Denizcilik ve Kabotaj Bayramı'nın tarihi Denizcilik ve Kabotaj Bayramı'nın tarihi

Denizcilik ve Kabotaj Bayramı'nın tarihi

Denizcilik ve Kabotaj Bayramı'nın tarihi

01/07/2020 09:37

1 Temmuz 1926 tarihinde yürürlüğe giren 'Kabotaj Kanunu' ile birlikte Türkiye kendi karasularında egemenlik ve bağımsızlığını ilan etti.
BU HABERİ
PAYLAŞ

Bugün, 1 Temmuz Denizcilik ve Kabotaj Bayramı'nın 94. yılı. 1935 yılından itibaren Kabotaj Bayramı olarak kutlanan bayram, 2007 tarihinde kabotaj kelimesine denizcilik kelimesi de eklenerek Denizcilik ve Kabotaj Bayramı oldu.

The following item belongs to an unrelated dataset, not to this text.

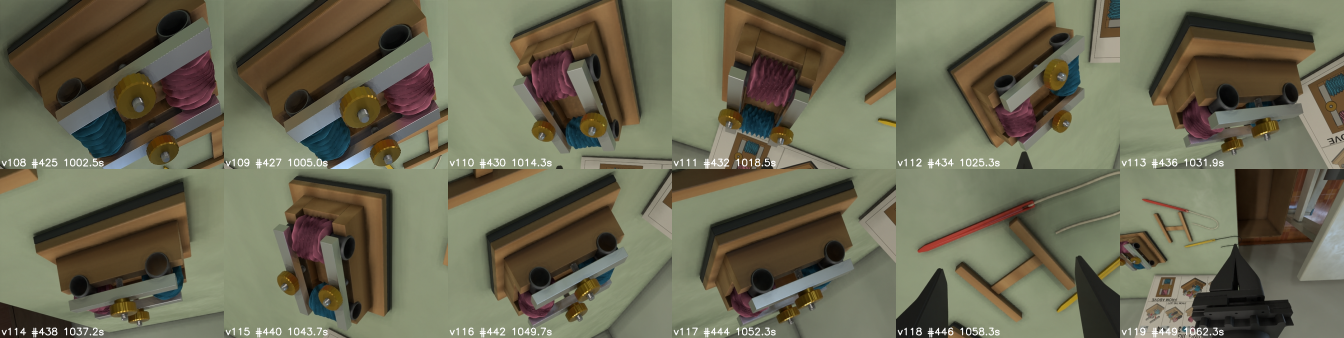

Fransızca kökenli bir sözcük olan Kabotaj, bir devletin kendi limanlarına deniz ticareti konusunda tanıdığı ayrıcalıktır. Bu ayrıcalıktan yalnızca yurttaşlarının yararlanması, millî ekonomiye önemli bir katkı sağlayacağından, devletler yabancı bandıralı gemilere kabotaj yasağı koyma yoluna gitmişlerdir. Bazı uluslararası sözleşmelerde de kabotaj yasağı koyma yetkisine ilişkin hükümler yer alır.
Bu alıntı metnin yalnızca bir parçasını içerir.